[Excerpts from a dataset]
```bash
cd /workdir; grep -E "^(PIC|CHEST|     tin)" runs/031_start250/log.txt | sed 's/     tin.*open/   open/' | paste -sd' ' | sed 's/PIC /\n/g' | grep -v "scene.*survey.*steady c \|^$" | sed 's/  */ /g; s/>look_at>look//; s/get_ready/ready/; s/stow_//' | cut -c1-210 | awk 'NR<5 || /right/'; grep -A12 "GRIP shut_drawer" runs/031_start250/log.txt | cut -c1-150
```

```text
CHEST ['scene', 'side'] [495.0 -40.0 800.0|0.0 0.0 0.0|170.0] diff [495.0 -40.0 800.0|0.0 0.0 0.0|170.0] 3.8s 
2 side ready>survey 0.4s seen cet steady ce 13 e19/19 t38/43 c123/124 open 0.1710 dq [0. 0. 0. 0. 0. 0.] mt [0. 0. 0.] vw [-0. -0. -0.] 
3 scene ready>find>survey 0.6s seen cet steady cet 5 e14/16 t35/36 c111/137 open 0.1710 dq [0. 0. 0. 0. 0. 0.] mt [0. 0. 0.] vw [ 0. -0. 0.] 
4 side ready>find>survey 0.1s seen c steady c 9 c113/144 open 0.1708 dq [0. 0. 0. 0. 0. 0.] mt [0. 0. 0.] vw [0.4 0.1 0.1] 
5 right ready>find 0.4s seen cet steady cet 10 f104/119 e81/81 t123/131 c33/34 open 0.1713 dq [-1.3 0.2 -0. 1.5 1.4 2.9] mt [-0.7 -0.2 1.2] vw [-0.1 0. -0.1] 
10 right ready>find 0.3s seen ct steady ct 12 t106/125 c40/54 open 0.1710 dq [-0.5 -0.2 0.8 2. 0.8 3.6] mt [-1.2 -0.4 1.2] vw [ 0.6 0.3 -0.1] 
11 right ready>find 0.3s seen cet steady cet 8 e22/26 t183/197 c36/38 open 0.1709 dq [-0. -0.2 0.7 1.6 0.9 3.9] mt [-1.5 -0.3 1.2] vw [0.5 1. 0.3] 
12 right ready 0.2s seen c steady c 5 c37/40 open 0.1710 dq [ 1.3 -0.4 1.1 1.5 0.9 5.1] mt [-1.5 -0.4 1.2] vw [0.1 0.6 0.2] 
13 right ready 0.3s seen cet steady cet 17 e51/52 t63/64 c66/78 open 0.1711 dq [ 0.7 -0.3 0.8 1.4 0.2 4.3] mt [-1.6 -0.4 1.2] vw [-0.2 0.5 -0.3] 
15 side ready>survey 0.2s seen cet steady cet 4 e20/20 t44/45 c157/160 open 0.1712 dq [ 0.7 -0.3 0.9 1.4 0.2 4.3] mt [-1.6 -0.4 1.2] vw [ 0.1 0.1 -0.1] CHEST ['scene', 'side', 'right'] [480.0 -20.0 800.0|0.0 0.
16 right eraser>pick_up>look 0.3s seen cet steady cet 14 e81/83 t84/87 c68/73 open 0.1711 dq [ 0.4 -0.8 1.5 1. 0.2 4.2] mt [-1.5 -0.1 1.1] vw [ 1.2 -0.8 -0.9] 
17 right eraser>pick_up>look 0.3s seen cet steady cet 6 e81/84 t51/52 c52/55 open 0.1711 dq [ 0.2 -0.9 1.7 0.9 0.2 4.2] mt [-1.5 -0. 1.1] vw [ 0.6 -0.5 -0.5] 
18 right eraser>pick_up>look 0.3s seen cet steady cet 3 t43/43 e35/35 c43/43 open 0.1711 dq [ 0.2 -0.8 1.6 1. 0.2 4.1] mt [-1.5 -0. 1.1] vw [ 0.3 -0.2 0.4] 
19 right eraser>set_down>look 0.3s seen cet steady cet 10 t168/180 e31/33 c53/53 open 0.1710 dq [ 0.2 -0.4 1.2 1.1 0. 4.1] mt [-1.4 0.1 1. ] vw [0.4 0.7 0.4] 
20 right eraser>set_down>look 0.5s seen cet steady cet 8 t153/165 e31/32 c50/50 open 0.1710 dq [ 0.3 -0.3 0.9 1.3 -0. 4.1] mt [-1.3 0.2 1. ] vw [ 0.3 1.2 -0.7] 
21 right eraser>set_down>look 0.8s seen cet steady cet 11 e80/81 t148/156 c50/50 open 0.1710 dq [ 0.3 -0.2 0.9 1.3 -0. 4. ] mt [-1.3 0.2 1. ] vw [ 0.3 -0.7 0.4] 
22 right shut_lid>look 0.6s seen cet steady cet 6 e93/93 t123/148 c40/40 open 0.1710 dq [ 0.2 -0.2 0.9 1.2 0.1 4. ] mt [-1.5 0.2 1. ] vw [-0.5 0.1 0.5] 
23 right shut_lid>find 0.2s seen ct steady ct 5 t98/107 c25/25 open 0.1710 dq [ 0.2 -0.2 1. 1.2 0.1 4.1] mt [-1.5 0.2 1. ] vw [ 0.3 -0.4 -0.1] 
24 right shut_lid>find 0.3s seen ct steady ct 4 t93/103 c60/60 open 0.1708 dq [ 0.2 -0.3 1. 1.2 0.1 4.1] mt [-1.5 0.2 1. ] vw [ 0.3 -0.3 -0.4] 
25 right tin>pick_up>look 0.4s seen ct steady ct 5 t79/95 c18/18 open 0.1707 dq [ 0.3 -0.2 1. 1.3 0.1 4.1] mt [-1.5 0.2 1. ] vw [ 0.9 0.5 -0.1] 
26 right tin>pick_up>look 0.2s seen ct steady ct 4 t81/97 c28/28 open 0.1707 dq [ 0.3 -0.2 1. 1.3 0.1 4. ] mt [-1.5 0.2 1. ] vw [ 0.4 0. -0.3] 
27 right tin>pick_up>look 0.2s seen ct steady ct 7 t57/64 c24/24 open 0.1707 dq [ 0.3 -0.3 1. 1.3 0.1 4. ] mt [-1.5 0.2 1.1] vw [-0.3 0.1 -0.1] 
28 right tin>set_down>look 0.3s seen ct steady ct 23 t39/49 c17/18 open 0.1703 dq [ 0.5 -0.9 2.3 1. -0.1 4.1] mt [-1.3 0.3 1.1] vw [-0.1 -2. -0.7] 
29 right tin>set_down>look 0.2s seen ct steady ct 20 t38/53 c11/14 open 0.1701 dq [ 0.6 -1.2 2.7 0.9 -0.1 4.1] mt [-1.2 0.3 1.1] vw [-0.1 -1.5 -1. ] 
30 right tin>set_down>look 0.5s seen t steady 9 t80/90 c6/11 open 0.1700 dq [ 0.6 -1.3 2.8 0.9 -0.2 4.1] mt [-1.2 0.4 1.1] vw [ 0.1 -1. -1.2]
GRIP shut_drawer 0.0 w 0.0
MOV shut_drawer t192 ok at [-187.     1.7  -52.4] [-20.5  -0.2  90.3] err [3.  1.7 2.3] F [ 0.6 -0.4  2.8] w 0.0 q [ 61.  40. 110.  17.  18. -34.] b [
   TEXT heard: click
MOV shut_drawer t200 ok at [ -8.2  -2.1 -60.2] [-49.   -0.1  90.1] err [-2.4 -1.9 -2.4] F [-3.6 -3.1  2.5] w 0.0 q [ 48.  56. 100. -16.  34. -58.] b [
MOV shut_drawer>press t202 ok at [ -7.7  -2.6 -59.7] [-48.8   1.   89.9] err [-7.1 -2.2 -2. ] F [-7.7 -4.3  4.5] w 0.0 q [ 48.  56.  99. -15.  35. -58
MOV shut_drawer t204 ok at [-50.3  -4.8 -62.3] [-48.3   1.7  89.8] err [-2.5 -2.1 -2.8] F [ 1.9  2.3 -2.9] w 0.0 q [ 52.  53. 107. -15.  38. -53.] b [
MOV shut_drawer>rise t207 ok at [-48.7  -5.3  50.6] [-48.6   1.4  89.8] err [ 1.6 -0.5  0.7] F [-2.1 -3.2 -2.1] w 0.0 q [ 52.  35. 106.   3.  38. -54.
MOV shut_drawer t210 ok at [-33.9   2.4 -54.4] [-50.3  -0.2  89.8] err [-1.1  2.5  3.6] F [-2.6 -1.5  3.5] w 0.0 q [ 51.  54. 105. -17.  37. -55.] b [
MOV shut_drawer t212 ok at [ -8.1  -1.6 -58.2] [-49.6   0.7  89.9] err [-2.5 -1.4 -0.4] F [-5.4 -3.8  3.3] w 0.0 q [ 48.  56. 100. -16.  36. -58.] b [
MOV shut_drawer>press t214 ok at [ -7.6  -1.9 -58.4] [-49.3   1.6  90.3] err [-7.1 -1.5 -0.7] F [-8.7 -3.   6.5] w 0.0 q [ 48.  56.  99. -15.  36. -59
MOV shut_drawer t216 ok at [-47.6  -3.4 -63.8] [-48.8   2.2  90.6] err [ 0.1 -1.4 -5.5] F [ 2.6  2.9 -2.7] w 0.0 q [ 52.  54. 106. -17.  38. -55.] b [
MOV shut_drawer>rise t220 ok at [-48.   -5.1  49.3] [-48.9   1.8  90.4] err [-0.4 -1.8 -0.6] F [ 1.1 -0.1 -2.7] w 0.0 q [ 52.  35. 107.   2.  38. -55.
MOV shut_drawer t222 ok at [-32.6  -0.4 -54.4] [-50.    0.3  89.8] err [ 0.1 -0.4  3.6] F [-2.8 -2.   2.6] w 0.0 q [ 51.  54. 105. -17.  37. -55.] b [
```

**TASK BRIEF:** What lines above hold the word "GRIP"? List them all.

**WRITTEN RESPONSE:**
cd /workdir; grep -E "^(PIC|CHEST|     tin)" runs/031_start250/log.txt | sed 's/     tin.*open/   open/' | paste -sd' ' | sed 's/PIC /\n/g' | grep -v "scene.*survey.*steady c \|^$" | sed 's/  */ /g; s/>look_at>look//; s/get_ready/ready/; s/stow_//' | cut -c1-210 | awk 'NR<5 || /right/'; grep -A12 "GRIP shut_drawer" runs/031_start250/log.txt | cut -c1-150
GRIP shut_drawer 0.0 w 0.0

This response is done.